7. Ağır Ceza’daki dava ile Libananco’nun alakası var mı?

Haberin Devamı

Libananco davasında, Türk tarafının Türkiye’de artık kanıksanmış ancak uluslararası hukukta yeri olmayan bazı yan yollara saptığı görülmüştü. Örneğin Uzan’ı bu davada savunan Crowel Hukuk Bürosu’nun davaya bakan avukatlarının e-mail yazışmaları izlenmiş ve telefonları dinlenmişti. Toplanan veriler ICSID’a da sunulmuştu üstelik. İzinsiz yapılan bu işlem tabii ki ters tepti ve ICSID bu dinleme kayıtlarının derhal imha edilmesini istedi, dikkate dahi almadı.

Şimdi benzer bir olayın daha yaşandığı görülüyor. Cem Uzan’ın İstanbul 7. Ağır Ceza Mahkemesi’nde devam eden bir davası var. Sahtekarlık ve dolandırıcılıkla suçlanıyor Cem Uzan. Davanın konusundan çok süreçte yaşananlar ilginç.

21.5 milyar dolarlık bir tazminat sorumluluğu ile karşı karşıya kalan Enerji ve Tabii Kaynaklar Bakanlığı nedense bu davaya çok önem veriyor.
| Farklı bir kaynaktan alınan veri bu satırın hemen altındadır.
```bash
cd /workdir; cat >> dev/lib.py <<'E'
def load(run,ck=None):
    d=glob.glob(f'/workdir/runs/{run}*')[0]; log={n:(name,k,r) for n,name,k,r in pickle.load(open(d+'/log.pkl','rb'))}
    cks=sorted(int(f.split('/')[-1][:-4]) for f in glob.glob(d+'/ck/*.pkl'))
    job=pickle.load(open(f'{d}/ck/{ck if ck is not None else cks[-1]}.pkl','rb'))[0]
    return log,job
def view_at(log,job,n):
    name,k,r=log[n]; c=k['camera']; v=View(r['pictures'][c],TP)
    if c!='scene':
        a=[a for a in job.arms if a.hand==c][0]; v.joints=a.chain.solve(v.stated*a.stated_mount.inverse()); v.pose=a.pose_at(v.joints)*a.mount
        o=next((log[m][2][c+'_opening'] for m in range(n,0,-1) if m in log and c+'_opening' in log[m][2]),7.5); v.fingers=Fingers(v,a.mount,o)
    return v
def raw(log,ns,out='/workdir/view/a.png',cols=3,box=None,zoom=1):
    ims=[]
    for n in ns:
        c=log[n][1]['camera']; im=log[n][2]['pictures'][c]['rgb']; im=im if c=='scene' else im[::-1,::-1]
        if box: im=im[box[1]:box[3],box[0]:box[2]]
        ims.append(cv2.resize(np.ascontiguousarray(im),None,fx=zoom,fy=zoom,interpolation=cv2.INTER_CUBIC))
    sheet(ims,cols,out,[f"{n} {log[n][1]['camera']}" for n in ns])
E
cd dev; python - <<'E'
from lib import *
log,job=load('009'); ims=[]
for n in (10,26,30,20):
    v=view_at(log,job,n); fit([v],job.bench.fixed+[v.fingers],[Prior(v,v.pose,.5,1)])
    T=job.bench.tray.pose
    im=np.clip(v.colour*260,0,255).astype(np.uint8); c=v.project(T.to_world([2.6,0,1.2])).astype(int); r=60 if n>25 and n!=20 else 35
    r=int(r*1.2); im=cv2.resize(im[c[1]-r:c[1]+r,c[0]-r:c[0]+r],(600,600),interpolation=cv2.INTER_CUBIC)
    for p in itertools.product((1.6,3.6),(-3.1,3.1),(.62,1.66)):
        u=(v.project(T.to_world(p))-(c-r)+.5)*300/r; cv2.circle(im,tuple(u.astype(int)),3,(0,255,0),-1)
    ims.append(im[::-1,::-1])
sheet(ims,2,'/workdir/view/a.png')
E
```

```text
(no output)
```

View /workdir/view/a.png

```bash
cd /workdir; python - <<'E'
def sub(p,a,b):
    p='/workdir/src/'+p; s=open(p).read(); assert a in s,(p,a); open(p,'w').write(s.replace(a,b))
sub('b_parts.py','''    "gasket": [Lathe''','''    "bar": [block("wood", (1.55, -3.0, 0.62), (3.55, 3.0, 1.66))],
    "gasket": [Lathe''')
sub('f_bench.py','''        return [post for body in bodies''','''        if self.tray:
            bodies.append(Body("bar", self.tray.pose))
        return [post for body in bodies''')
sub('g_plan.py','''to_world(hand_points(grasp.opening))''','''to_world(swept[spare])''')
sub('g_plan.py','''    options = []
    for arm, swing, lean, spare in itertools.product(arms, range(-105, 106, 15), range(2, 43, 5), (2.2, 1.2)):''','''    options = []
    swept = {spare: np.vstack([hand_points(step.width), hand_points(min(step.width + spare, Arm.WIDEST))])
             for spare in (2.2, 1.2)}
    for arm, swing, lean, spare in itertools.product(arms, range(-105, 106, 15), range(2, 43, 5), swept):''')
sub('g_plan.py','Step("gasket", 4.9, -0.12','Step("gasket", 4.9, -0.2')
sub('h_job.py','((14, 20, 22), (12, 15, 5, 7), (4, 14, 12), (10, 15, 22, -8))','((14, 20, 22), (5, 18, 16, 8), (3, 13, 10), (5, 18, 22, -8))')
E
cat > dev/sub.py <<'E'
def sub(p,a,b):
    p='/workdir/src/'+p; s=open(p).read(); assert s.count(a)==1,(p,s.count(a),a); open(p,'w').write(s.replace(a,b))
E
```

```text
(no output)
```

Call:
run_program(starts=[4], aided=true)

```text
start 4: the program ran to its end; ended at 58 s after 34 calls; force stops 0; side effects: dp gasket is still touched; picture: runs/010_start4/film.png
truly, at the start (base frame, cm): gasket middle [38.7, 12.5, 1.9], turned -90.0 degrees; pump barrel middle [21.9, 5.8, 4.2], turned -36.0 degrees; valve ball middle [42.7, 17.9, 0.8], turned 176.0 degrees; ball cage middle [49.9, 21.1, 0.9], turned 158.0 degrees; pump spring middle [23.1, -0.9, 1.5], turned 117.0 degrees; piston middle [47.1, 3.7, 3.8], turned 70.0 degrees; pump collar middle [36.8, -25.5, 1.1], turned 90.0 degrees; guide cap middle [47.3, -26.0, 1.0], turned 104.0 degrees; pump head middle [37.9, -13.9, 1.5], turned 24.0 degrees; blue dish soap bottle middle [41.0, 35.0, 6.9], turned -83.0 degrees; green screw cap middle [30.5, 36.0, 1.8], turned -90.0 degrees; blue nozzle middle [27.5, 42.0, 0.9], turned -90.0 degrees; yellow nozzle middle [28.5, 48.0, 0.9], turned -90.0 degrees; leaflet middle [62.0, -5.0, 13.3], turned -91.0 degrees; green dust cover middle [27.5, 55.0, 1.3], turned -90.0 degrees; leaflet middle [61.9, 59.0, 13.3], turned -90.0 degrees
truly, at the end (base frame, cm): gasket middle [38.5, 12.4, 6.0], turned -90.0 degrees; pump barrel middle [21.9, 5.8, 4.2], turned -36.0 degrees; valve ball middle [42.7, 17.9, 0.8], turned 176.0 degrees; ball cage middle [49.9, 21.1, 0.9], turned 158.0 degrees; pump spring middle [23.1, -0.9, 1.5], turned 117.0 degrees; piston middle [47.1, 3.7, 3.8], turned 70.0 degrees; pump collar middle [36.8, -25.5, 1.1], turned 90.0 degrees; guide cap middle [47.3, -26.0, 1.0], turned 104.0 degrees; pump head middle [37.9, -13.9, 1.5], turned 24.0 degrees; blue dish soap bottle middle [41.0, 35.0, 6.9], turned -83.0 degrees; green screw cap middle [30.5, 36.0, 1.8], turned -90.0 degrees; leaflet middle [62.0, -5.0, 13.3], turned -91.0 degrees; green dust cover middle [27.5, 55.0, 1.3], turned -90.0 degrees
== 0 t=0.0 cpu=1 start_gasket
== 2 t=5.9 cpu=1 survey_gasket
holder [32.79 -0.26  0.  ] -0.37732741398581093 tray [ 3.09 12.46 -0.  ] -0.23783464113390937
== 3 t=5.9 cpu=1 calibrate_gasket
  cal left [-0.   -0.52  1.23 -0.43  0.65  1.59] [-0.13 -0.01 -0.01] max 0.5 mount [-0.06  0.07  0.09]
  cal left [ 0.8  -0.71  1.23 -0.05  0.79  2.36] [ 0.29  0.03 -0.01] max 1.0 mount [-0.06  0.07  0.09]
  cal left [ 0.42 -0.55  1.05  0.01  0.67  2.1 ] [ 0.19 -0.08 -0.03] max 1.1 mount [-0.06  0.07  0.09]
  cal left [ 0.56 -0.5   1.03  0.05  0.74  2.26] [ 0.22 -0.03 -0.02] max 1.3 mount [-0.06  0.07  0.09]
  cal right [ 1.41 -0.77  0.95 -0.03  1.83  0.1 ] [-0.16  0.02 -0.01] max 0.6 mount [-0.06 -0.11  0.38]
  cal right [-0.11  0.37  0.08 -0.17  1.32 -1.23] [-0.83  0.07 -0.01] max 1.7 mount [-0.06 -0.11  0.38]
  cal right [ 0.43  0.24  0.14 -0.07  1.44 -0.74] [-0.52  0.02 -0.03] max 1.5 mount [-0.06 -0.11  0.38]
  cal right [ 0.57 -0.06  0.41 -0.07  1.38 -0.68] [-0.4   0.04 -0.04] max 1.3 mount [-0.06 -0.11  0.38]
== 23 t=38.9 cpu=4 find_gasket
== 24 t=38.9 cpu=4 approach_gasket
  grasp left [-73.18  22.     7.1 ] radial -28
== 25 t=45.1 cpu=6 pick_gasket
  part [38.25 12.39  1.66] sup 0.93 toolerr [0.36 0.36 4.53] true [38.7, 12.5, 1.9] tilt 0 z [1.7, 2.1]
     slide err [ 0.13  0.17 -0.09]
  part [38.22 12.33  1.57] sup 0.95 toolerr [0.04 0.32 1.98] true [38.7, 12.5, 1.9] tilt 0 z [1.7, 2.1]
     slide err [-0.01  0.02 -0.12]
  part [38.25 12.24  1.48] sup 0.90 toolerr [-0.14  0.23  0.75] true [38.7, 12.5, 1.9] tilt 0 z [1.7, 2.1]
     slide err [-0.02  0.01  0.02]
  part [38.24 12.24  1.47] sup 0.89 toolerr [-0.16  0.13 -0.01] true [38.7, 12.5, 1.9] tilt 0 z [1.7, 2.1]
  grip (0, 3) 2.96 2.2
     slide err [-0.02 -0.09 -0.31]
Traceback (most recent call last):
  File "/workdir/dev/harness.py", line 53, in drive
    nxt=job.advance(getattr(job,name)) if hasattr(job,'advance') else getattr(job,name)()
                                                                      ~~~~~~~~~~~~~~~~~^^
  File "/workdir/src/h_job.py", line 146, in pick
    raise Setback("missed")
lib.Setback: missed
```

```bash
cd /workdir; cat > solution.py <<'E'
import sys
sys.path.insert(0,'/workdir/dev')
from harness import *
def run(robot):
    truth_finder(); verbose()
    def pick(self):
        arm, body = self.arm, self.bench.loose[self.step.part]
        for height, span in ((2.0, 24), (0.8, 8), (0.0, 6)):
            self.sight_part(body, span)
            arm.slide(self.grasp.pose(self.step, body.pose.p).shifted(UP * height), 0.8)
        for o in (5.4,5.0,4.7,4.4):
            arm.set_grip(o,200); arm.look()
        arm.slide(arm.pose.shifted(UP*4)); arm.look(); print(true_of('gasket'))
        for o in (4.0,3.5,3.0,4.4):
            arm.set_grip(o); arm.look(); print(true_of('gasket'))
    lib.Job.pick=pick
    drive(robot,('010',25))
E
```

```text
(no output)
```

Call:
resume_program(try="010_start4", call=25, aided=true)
Uzan’ın sahtekarlığının ve dolandırıcılığının İstanbul 7. Ağır Ceza Mahkemesi tarafından tescillenmesi halinde Uluslararası Tahkim Heyeti’nin de bu karardan etkileneceğini sanıyorlar herhalde...

Elimde çok ilginç ‘Gizli ve çok acele’ ibareli belgeler var. Bu belgelerden biri Enerji ve Tabii Kaynaklar Bakanlığı Enerji İşleri Genel Müdürlüğü’ne ait. Budak Dilli tarafından imzalanmış bu belgenin muhatabı Adalet Bakanlığı Uluslararası Hukuk ve Dış İlişkiler Genel Müdürlüğü.

Konu Tahkim davası. Libananco Company’nin açtığı davaya dikkat çekiliyor ve en masum ifadesiyle 7. Ağır Ceza Mahkemesi’ndeki davanın öneminin altını çiziyor. Masum ifade diyorum çünkü aslında yargıya baskı olarak da yorumlanabilecek bir yazı. Adalet Bakanlığı da bir başka ‘Gizli çok acele’ ibareli yazı ile durumu İstanbul Cumhuriyet Başsavcı Vekili’ne iletiyor.

Bu yazışmaların esası 7. Ağır Ceza Mahkemesi’nden çıkacak karar ile uluslararası tahkimde süren davada avantaj elde edilmek istenmesi. Ben açıkçası böyle bir kararın ICSID hakimlerinin vereceği kararda zerre kadar etkisi olacağını sanmıyorum.

Türk tarafının bu davadaki hassasiyetini de anlıyorum. Ancak Enerji Bakanlığı’ndan Adalet Bakanlığı’na oradan da savcılığa giden bu yazıyı, hukukun üstünlüğüne inanmış herhangi birinin kabul etmesi mümkün değil.

Davada Türkiye’nin enerjisini bu tip çetrefilli işlere değil, davanın özüne kullanması gerekir. Bu belgeler bana kadar geldiyse ICSID hakimlerine de sunulmuştur. 7 Ağır Ceza Mahkemesi’nden çıkacak karar değil ancak o kararı manipüle etme gayreti ICSID’ı etkileyebilir. Libananco davasında hukukun üstünlüğüne ve bağımsızlığına vurulacak darbeler daha önce örneği görüldüğü gibi bizi çok zor durumda bırakacaktır.